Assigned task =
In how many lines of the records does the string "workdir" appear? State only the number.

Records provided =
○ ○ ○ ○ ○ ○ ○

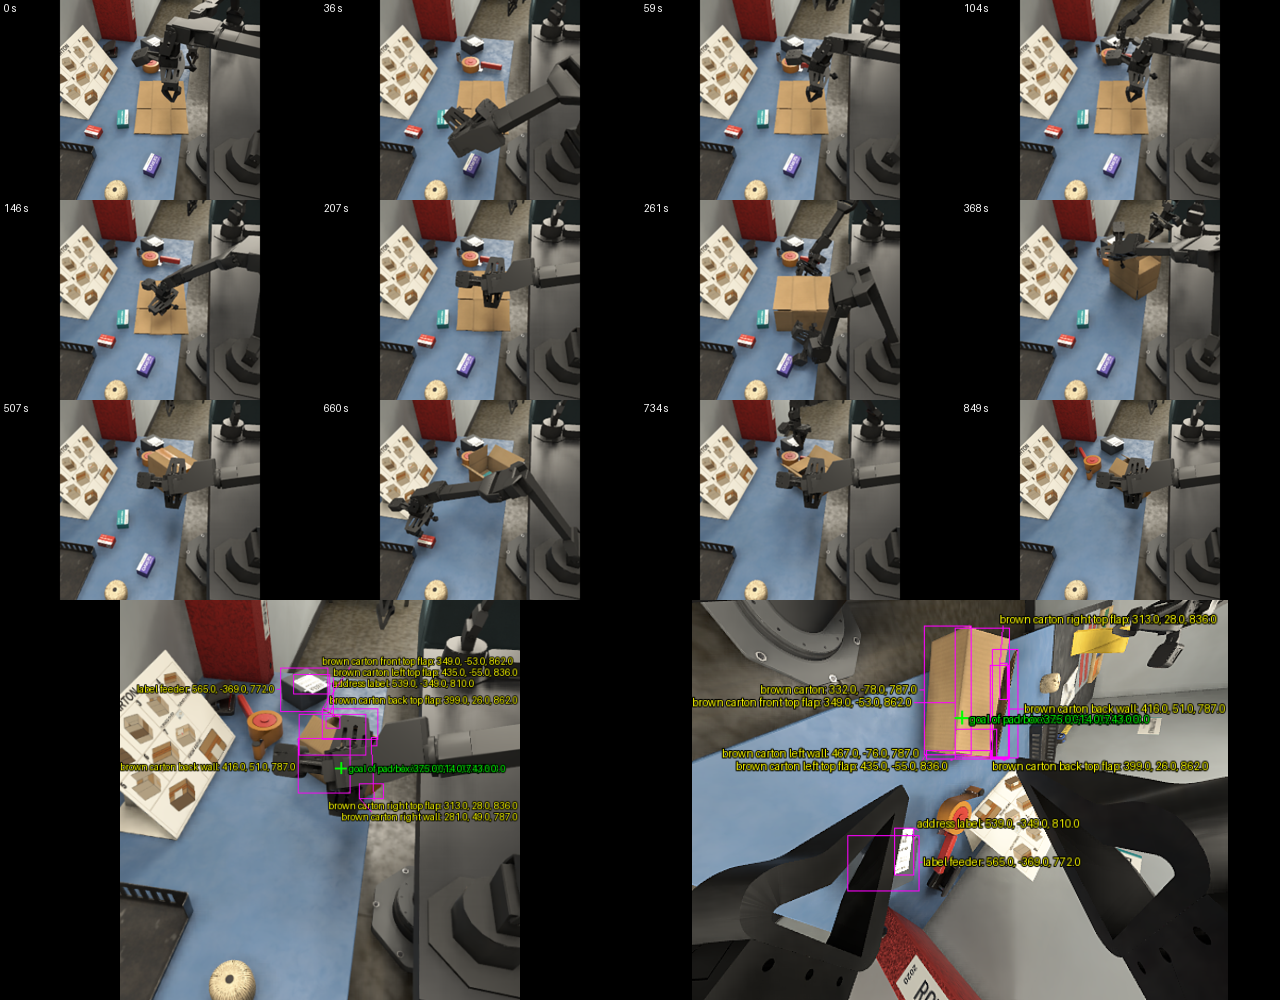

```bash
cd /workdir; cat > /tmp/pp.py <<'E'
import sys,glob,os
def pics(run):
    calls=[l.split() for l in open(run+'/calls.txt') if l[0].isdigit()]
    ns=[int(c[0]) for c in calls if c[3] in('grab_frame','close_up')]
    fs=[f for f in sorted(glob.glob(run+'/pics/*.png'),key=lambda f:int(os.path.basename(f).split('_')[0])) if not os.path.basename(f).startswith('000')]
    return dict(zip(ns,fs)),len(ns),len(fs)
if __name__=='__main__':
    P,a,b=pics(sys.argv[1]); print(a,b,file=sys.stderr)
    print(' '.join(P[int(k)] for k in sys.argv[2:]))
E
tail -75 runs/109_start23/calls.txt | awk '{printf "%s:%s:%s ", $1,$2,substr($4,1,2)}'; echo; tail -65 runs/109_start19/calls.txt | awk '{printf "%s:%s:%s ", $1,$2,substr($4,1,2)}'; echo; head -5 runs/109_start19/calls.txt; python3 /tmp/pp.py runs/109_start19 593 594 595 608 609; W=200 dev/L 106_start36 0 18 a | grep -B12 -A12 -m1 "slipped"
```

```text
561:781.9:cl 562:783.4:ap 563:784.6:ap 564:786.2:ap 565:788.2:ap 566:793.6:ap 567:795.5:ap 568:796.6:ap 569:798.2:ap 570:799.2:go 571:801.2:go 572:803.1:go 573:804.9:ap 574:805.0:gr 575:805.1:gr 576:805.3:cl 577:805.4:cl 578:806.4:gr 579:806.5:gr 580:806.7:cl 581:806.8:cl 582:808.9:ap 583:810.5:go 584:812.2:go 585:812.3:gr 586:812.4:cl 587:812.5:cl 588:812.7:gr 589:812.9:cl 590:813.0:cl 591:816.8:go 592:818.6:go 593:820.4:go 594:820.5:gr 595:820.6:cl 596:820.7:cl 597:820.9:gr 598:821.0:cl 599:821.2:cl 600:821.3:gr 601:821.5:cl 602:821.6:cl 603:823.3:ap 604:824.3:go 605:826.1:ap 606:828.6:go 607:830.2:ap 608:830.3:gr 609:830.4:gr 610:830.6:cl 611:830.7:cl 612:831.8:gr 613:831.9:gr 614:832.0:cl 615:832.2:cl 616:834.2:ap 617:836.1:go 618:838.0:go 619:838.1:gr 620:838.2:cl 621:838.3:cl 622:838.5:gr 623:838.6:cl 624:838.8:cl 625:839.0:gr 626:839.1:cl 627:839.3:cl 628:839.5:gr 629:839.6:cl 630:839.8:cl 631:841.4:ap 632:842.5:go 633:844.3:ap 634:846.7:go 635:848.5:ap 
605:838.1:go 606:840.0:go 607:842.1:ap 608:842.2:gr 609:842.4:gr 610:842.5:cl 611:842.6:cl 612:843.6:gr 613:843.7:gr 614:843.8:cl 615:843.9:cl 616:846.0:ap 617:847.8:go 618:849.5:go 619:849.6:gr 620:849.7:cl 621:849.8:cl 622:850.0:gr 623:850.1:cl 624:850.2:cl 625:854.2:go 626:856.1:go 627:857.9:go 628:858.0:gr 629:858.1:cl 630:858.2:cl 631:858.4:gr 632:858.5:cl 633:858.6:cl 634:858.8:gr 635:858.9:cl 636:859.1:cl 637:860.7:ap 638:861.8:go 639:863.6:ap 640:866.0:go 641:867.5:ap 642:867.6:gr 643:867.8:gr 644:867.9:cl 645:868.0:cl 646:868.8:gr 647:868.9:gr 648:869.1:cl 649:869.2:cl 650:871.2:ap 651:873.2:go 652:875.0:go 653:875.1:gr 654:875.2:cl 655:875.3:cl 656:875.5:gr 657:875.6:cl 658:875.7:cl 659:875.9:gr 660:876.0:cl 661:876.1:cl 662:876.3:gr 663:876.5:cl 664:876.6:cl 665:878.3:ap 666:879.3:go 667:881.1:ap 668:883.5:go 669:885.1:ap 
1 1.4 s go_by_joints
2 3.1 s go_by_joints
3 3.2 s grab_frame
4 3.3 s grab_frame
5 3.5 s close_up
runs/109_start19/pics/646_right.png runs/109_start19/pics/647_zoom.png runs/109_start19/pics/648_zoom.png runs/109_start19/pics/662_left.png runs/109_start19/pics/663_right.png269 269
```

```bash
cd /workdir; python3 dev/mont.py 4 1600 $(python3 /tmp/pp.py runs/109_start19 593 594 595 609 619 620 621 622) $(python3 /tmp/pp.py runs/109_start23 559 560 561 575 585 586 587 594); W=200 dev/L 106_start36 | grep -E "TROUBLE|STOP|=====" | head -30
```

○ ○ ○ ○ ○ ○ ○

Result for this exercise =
2